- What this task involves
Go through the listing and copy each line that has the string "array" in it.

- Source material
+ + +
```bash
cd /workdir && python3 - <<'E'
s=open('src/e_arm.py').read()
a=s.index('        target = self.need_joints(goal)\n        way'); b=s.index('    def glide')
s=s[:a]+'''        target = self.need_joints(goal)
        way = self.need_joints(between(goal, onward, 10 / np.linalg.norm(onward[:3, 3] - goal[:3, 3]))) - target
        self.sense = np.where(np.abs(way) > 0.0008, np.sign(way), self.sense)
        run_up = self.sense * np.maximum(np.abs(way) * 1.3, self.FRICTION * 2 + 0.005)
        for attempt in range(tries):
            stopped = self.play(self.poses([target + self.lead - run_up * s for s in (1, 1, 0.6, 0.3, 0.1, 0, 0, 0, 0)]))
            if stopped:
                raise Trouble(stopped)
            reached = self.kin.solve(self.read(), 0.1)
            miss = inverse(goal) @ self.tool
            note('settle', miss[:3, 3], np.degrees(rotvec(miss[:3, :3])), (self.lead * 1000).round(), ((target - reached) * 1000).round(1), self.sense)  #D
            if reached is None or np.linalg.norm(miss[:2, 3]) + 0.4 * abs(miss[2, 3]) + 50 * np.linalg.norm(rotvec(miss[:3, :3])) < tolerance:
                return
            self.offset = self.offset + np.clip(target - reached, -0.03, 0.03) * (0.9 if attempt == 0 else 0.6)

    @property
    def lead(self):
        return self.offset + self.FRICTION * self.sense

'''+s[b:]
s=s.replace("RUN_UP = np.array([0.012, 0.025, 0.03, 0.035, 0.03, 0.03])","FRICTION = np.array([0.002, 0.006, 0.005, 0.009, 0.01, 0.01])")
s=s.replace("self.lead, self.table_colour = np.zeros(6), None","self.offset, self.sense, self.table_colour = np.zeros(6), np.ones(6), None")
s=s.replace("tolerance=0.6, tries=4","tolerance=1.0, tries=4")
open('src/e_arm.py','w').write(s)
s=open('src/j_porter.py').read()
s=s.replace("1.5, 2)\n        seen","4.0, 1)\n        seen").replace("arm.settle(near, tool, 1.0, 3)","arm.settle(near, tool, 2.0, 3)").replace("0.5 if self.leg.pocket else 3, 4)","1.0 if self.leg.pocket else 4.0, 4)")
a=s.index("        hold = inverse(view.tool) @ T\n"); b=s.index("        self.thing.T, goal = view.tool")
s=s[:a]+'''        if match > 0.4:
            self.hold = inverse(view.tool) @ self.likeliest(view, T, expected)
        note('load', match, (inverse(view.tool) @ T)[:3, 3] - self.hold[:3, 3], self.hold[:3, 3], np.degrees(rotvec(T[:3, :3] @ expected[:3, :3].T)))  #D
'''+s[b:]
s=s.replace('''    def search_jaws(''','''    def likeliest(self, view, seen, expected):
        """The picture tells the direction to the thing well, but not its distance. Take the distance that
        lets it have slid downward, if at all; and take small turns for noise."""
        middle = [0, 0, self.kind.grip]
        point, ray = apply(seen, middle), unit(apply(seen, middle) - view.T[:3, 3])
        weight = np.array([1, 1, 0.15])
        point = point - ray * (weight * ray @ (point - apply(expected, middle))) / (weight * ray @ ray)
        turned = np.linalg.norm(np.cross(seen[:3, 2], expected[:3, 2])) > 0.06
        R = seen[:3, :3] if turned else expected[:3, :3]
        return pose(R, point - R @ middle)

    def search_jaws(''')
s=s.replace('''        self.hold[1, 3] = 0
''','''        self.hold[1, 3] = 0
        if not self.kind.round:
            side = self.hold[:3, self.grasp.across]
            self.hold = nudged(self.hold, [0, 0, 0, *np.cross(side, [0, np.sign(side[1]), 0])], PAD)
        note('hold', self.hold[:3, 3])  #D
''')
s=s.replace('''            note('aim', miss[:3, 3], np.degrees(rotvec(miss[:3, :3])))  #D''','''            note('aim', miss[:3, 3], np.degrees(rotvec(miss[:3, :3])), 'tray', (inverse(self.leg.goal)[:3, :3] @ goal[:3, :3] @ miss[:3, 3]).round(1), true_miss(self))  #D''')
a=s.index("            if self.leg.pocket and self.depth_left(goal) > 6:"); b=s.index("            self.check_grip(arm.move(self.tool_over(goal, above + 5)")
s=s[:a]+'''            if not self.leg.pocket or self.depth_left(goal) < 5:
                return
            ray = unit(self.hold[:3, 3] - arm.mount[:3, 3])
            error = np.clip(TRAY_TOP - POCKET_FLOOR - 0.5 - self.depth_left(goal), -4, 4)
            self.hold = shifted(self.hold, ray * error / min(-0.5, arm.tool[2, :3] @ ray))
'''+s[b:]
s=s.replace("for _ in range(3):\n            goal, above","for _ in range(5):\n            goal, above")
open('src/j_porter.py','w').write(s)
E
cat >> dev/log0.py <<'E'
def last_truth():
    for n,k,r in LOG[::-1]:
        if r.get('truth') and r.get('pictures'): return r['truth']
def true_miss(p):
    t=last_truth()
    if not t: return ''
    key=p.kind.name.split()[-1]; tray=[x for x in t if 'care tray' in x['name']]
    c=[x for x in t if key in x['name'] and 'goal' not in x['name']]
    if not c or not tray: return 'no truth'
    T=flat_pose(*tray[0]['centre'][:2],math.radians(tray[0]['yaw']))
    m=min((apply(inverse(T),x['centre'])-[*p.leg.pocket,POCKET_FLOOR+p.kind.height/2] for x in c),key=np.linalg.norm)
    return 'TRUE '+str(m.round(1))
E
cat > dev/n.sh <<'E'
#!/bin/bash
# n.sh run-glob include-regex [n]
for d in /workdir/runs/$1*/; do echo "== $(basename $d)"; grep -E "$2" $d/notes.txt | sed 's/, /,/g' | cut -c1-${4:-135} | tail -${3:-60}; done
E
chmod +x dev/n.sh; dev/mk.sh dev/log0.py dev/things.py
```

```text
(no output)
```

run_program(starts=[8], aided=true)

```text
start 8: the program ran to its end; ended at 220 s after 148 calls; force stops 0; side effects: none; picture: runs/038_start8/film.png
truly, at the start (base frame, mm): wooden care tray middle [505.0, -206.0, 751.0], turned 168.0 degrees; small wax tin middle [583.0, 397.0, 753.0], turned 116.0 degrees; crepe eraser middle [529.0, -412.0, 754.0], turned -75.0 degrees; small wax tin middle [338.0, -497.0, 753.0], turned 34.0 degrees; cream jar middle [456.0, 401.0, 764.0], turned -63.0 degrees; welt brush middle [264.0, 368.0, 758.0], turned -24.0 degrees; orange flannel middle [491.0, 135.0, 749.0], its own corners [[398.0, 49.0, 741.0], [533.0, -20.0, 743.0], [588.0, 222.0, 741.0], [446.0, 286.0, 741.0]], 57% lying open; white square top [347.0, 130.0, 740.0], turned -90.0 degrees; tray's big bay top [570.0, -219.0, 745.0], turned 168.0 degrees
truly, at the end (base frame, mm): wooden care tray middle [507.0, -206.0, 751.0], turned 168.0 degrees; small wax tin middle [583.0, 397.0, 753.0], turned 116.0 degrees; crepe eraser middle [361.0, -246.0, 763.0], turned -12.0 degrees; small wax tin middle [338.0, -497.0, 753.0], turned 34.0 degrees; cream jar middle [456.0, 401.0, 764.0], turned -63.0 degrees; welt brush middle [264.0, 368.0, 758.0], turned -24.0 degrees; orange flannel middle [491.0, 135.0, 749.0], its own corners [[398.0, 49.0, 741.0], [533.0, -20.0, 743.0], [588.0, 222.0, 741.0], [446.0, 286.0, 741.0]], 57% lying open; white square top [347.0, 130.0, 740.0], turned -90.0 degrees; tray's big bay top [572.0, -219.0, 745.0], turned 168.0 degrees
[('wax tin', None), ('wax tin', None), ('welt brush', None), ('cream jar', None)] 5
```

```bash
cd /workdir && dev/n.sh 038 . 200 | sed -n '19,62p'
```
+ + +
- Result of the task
s=s.replace("RUN_UP = np.array([0.012, 0.025, 0.03, 0.035, 0.03, 0.03])","FRICTION = np.array([0.002, 0.006, 0.005, 0.009, 0.01, 0.01])")
        weight = np.array([1, 1, 0.15])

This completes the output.